Universal life (UL), the most flexible form of life insurance, was developed to overcome drawbacks of whole life. This permanent insurance combines
- term insurance
- tax-deferred investment growth (like RRSPs)
- accountability
- unbundled: shows the cost of insurance, investment returns, administration expenses, premium tax
- often guarantees all but the investment returns and provincial premium tax rates
- not participating in the profits of the insurer
- no policy dividends
This is a powerful combination. Since most of us need life insurance.
It's emotionally appealing to "buy term and invest the difference", but you'll lose out on the tax-deferred growth which can give you better after-tax results.
Choices include
- investments: returns based on external references for fixed interest, market indexes, mutual funds, segregated funds
- cost of insurance scale: Yearly Renewable Term (YRT), level for life, YRT switching to level
- death benefit pattern: level, "face + fund"
- adding or substituting lives
Advantages
- accountability: unbundled —> easier to monitor investment performance and understand the charges
- you select the investments from the many choices available
- flexibility
- detailed policy statements annually and perhaps quarterly
- design not based on overcharging and then paying policy dividends, as with whole life
- cash withdrawals available (unique to UL)
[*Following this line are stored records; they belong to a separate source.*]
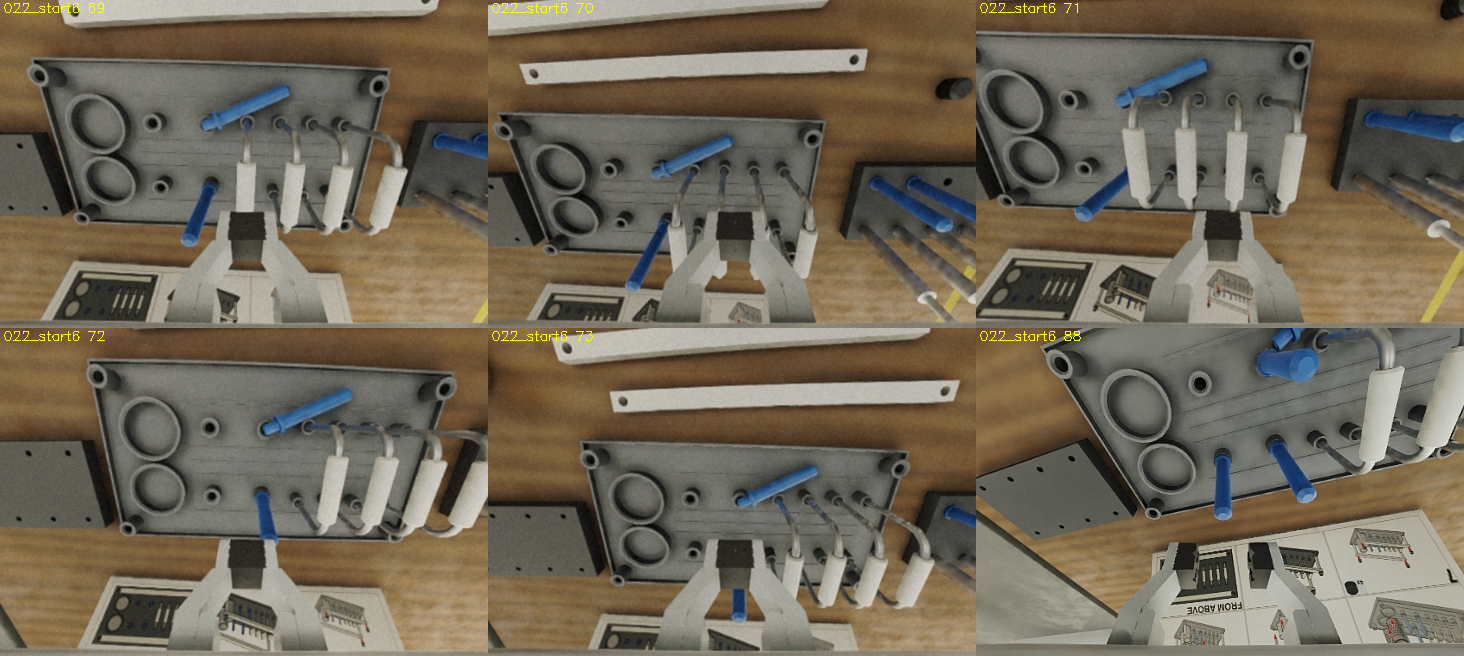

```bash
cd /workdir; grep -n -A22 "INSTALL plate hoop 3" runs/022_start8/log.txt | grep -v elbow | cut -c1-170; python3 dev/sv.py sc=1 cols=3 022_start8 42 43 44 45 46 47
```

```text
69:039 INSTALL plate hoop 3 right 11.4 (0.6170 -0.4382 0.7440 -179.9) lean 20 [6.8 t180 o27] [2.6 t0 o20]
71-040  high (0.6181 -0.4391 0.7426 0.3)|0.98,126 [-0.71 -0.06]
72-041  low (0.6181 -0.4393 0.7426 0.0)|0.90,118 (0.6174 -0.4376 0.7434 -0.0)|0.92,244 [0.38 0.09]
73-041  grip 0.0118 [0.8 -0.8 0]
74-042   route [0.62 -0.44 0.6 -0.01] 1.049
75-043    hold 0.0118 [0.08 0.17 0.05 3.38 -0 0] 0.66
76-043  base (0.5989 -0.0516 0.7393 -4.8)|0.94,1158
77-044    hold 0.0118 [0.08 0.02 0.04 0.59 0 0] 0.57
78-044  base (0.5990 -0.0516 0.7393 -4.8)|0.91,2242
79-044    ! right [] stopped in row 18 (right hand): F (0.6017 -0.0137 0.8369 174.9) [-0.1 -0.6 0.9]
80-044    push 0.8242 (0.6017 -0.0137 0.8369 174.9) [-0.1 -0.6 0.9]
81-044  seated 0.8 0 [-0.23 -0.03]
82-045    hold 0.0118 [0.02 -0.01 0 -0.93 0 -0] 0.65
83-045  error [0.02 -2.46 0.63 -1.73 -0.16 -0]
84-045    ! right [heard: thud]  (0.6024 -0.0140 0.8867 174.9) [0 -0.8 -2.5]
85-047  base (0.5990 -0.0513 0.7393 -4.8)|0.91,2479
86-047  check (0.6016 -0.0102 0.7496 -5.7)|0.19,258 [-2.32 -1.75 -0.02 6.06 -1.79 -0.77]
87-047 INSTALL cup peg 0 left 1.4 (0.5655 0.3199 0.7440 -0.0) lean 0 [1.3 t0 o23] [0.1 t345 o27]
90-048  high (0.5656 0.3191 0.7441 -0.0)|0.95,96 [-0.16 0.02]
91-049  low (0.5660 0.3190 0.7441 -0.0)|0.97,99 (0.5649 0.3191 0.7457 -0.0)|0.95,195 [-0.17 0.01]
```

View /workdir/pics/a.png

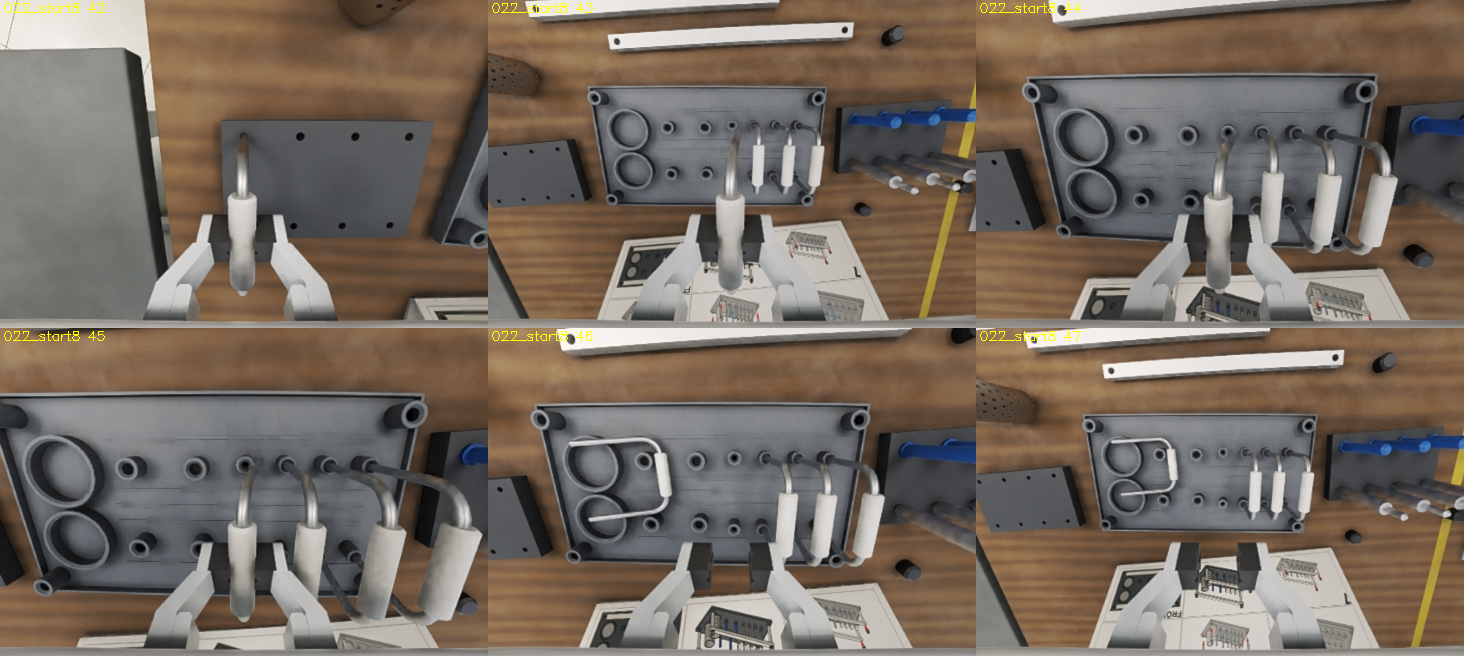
- can have tax implications; may be better to take a policy loan or commercial loan
Disadvantages
- complexity
- need for ongoing monitoring
- you may lack the discipline to make the deposits you planned
Client Profile
Universal life can be a good choice for
- an active investor
- want accountability
- estate planning
- tax deferred growth
- flexibility
UL Investments
Universal life (UL) contracts offer three types of investments
- Guaranteed Interest Accounts
- Market Index Accounts
- Managed Accounts
You can find out more by visiting the website of your favourite life insurance company.
Only Credited Interest
With UL, you are not investing directly in the reference. Instead, you are credited interest (no dividends or capital gains) based on the performance of the reference.
Since UL policies are generally tax-exempt, the investment growth is tax-free.